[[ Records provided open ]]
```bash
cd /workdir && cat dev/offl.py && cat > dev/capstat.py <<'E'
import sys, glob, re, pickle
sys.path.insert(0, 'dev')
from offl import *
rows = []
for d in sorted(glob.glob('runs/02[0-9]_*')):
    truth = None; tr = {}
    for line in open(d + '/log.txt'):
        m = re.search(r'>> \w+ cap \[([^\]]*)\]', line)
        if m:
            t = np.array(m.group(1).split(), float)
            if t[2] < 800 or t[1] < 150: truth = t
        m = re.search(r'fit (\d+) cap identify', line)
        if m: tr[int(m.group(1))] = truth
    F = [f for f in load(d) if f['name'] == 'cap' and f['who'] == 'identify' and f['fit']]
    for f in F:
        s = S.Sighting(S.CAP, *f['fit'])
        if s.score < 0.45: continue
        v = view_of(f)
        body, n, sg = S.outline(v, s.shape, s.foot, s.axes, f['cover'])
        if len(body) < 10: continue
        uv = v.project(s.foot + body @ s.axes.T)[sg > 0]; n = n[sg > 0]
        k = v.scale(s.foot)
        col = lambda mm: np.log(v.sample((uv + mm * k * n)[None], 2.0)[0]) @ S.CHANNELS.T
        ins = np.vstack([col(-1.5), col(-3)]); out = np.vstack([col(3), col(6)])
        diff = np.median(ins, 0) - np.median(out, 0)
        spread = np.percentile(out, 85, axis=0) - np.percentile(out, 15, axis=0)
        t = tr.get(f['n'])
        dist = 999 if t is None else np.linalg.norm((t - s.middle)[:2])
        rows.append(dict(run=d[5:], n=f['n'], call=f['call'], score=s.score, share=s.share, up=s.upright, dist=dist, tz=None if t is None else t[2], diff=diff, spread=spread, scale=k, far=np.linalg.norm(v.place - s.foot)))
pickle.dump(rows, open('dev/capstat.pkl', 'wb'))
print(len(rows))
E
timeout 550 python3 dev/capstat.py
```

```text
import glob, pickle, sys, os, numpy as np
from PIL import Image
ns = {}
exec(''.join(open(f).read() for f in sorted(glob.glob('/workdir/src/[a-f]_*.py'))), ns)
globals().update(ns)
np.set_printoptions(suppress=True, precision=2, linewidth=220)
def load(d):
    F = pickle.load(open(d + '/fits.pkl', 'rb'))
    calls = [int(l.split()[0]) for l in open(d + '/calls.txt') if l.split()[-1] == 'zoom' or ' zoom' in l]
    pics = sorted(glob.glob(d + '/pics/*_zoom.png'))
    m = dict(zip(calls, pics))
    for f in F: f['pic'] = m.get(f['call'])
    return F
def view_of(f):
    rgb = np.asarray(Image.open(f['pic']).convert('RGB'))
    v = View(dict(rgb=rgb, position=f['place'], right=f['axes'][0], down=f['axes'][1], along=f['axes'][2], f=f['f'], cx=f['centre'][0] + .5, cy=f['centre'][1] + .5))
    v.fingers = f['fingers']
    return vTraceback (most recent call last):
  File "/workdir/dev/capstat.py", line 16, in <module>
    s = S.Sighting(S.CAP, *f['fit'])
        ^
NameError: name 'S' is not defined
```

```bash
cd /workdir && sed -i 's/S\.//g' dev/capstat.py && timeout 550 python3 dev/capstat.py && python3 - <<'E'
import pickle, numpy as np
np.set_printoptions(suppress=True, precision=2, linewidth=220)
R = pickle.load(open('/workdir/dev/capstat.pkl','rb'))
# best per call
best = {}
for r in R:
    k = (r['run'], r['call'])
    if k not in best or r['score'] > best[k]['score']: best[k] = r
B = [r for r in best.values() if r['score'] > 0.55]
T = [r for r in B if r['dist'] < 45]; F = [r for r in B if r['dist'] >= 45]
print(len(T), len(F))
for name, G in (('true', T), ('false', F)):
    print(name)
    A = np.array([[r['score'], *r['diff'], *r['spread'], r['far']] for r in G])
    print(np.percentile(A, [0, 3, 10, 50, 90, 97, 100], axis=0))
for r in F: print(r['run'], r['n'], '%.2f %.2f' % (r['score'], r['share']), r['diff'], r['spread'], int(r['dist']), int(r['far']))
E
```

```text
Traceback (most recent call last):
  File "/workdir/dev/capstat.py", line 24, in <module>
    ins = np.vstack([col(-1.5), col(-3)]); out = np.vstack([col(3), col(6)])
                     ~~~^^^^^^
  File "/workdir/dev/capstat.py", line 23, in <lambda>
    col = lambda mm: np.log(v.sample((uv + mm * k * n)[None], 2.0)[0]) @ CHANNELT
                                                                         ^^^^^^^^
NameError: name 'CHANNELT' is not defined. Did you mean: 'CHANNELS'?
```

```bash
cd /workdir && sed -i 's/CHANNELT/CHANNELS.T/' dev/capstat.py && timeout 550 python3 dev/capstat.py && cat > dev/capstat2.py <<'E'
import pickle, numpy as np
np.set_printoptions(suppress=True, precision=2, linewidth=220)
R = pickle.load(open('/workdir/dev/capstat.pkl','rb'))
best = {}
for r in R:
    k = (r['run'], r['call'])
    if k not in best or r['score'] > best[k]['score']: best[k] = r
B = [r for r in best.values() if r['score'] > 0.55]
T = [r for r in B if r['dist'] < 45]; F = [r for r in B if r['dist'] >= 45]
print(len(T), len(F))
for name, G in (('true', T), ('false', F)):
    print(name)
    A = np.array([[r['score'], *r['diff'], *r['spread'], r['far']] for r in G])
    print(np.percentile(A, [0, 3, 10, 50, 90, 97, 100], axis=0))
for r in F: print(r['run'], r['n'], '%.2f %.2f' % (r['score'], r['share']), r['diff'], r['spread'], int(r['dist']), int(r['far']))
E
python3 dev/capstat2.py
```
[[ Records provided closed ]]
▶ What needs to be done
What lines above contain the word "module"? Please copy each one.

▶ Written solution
  File "/workdir/dev/capstat.py", line 16, in <module>
  File "/workdir/dev/capstat.py", line 24, in <module>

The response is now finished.